Commentaire : Un produit stratégique et vital

L’Etat veille à assurer, de plus en plus, la disponibilité des médicaments en Algérie. A cet effet, il consacre un budget relativement conséquent pour qu’il n’y ait pas de rupture dans la chaîne d’approvisionnement de ce produit vital et stratégique. S’agissant de la santé publique, le choix est clair. Il faut mettre le prix et établir une politique qui donnerait les meilleurs résultats. Cela nécessite une vision tracée par des spécialistes et adossée à une politique volontariste parce qu’elle a un coût.
En la matière, l’Algérie a fait un choix avec l’instauration, dès les années 70 du siècle dernier, de la gratuité de la médecine, dans les hôpitaux publics. Outre la prise en charge des soins, cela inclut celle des médicaments notamment en cas d’hospitalisation.
La carte Chifa, élargie depuis peu aux chômeurs et autres personnes démunies, permet aussi l’accès aux soins et procure une couverture sociale.

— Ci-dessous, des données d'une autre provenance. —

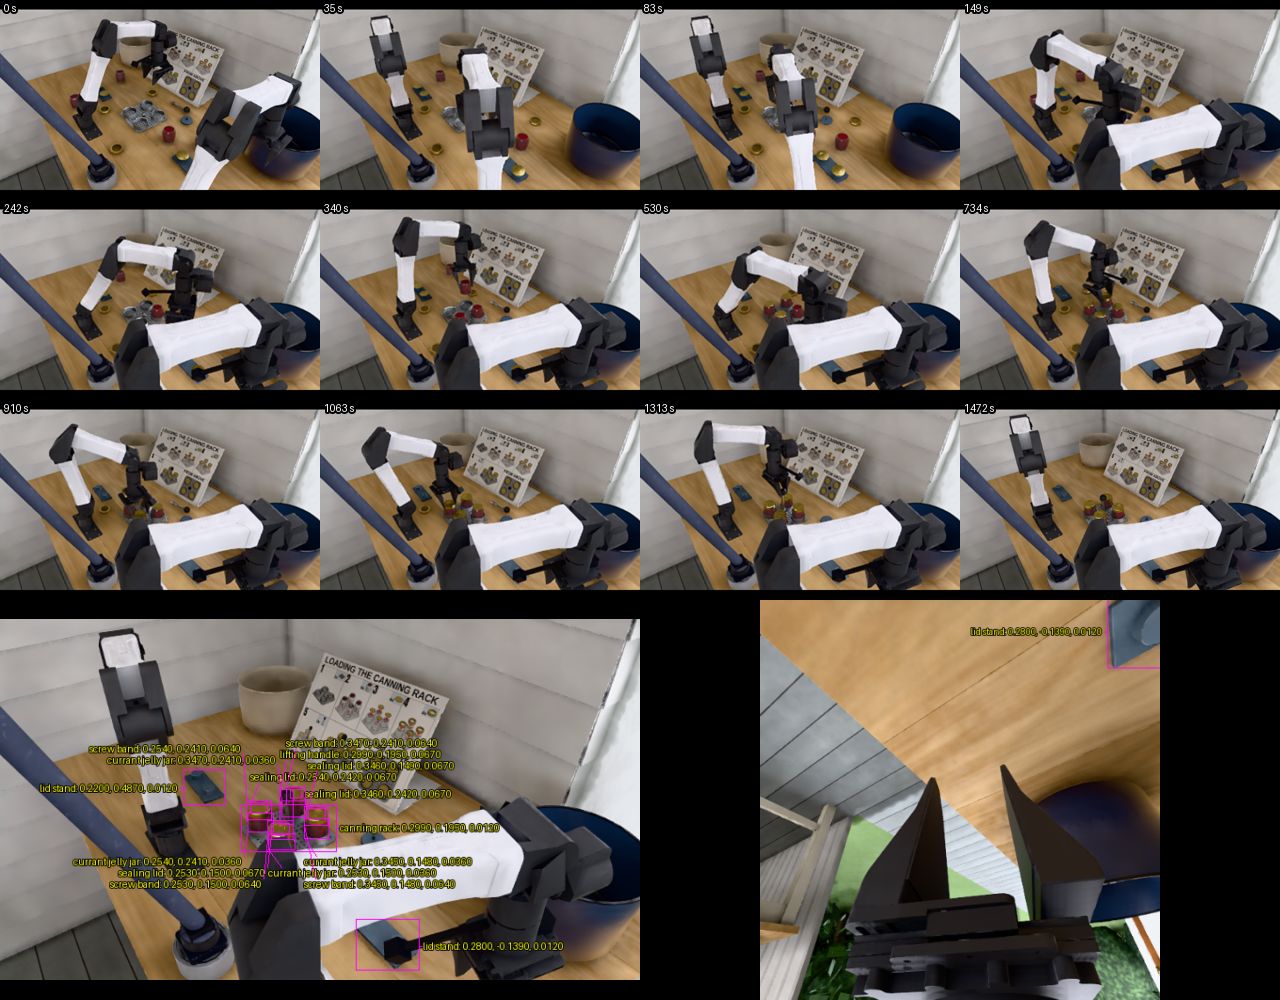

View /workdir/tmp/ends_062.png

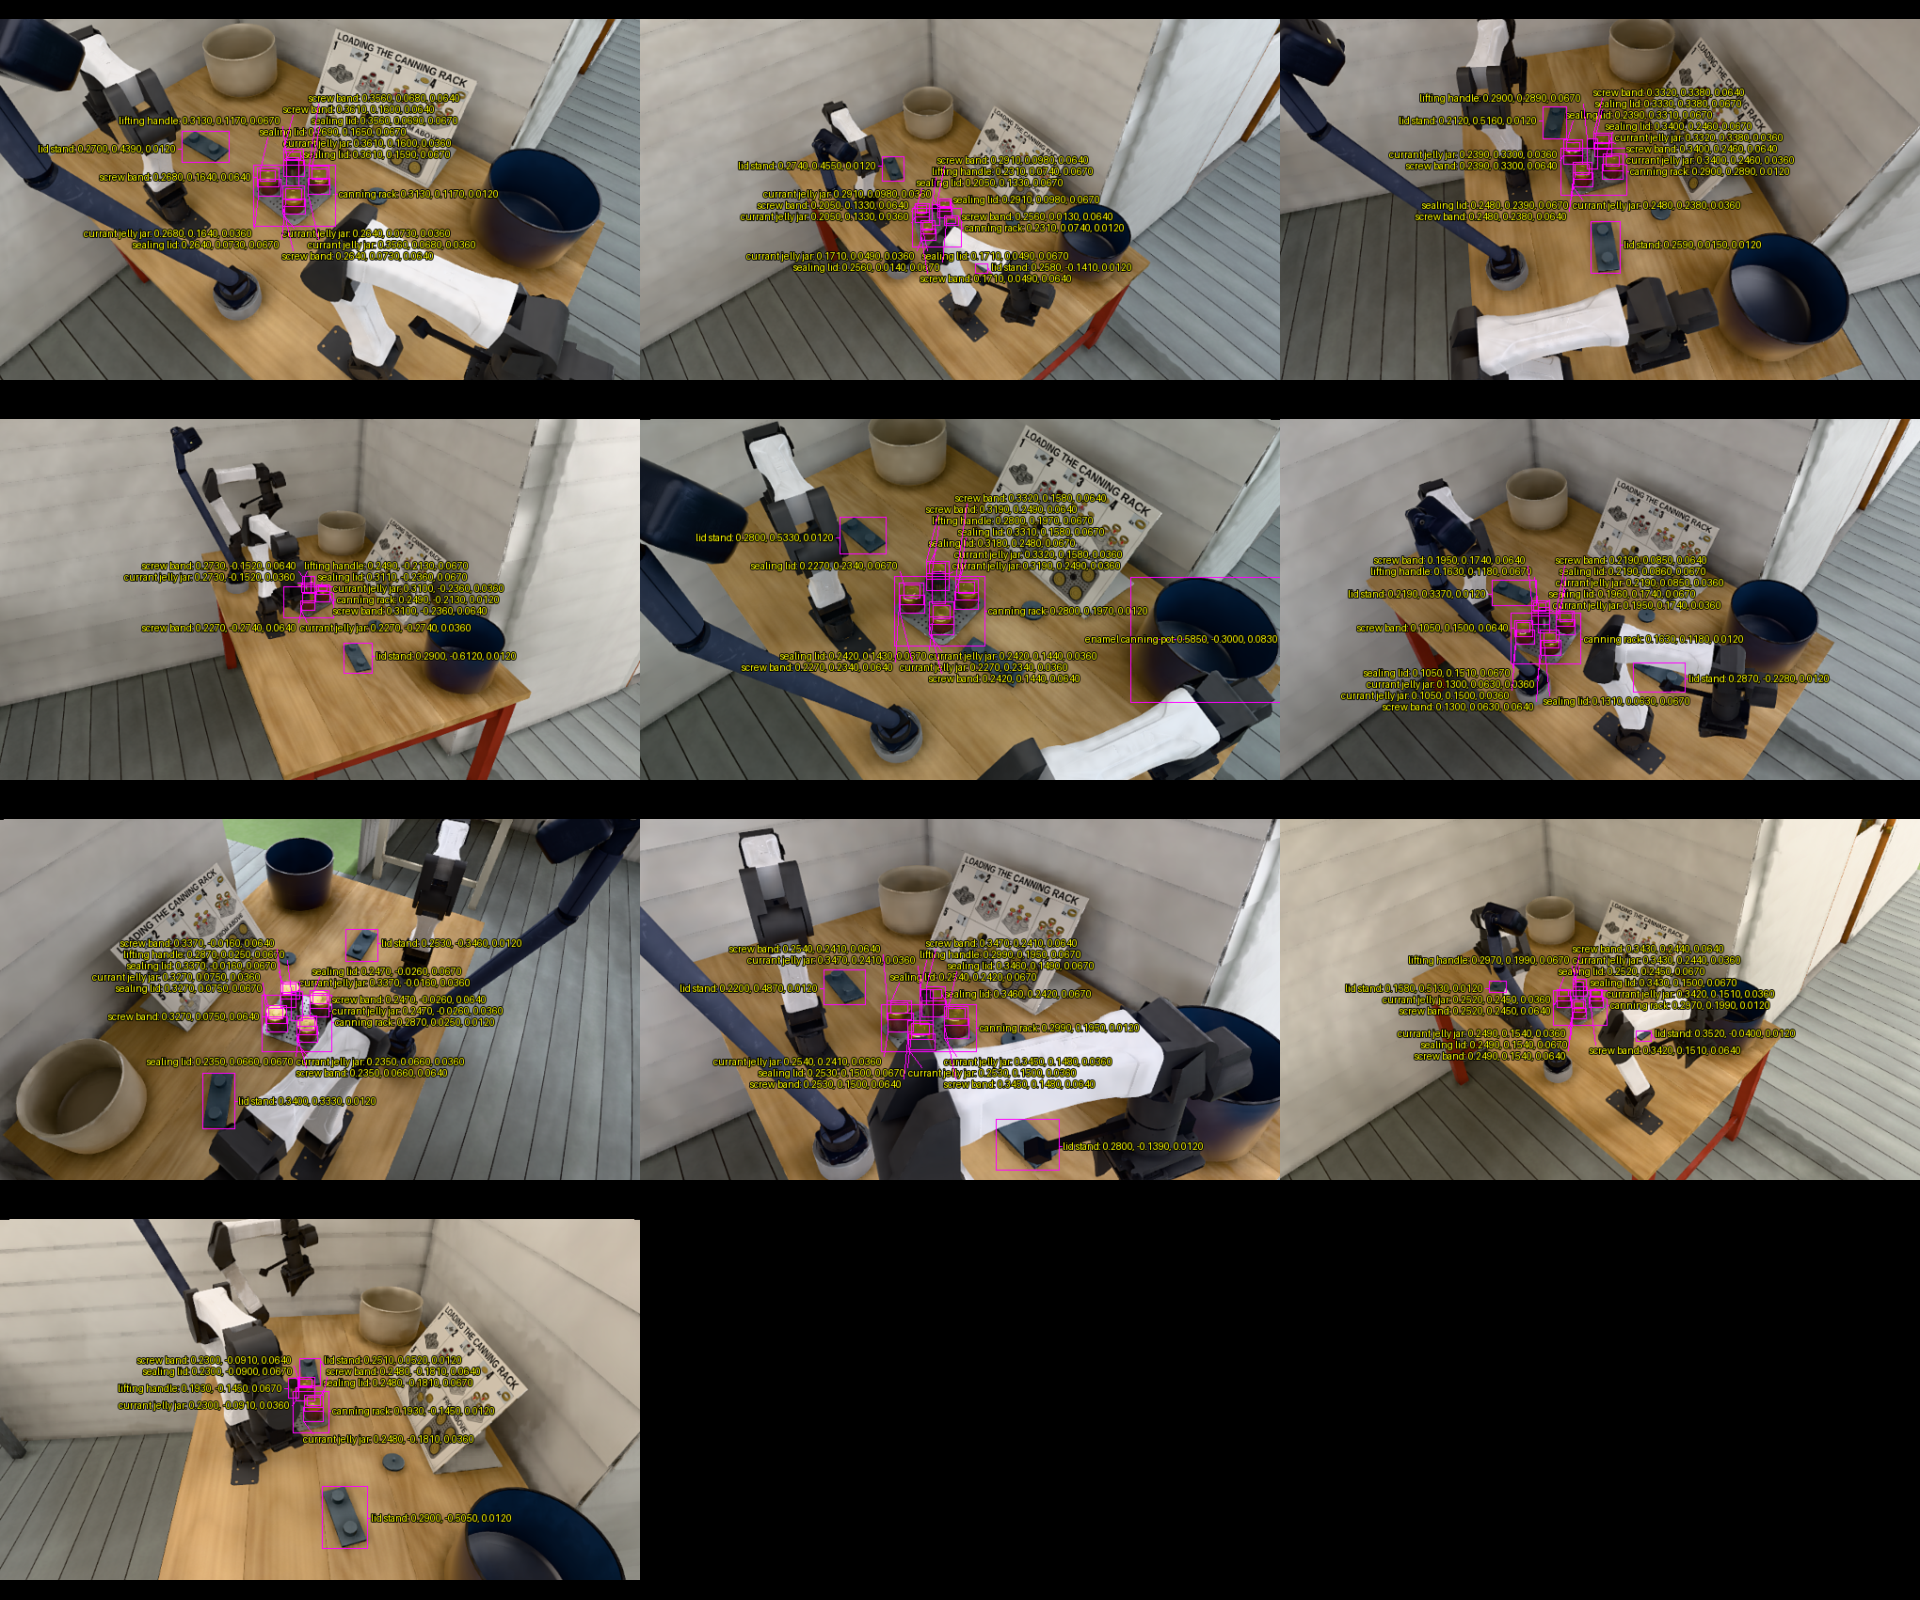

C’est un acquis considérable pour les citoyens en quête de soins et de médicaments dont certains coûtent vraiment très cher, mais l’Etat ne se dérobe pas à son devoir. Le budget consacré aux hôpitaux est énorme. Les chiffres donnent le tournis, surtout pour le traitement de certaines maladies lourdes.
Le médicament est de fait vital et stratégique pour la simple raison que parfois, même la disponibilité des moyens financiers ne permet pas d’acquérir les médicaments voulus où nécessaires.
Le cas de la dernière pandémie de la Covid-19l’illustre bien au regard des problèmes d’approvisionnement en doses de vaccins rencontrés durant le pic du virus, même parmi les pays les plus développés. La France en a connu un bout pour se procurer des bavettes et des vaccins en nombre suffisant.
L’argent ne règle pas tout, mais sa disponibilité permet d’asseoir une politique progressive de développement de l’industrie pharmaceutique de façon à réduire la facture des importations en stimulant ces secteurs avec une politique d’aide à l’investissement dans ce domaine.
Par la suite, il faut interdire l’importation de tout ce qui se produit localement. Il est évident qu’il se trouvera toujours ceux qui enfreindront la loi en procédant à des importations dites de cabas, comprendre par petites quantités.
Il est évident que les grands laboratoires ne favorisent pas l’émergence de l’industrie pharmaceutique dans les pays en voie de développement. Pour cela, il y aune bataille à mener sans répit parce que les défis sont une source de motivation.
De ce point de vue, en Algérie, Saidal est une fierté, un fleuron industriel, un exemple. Même si l’entreprise est confrontée à des embuches, elle ne plie pas et, comme durant les années rouges, elle résiste toujours.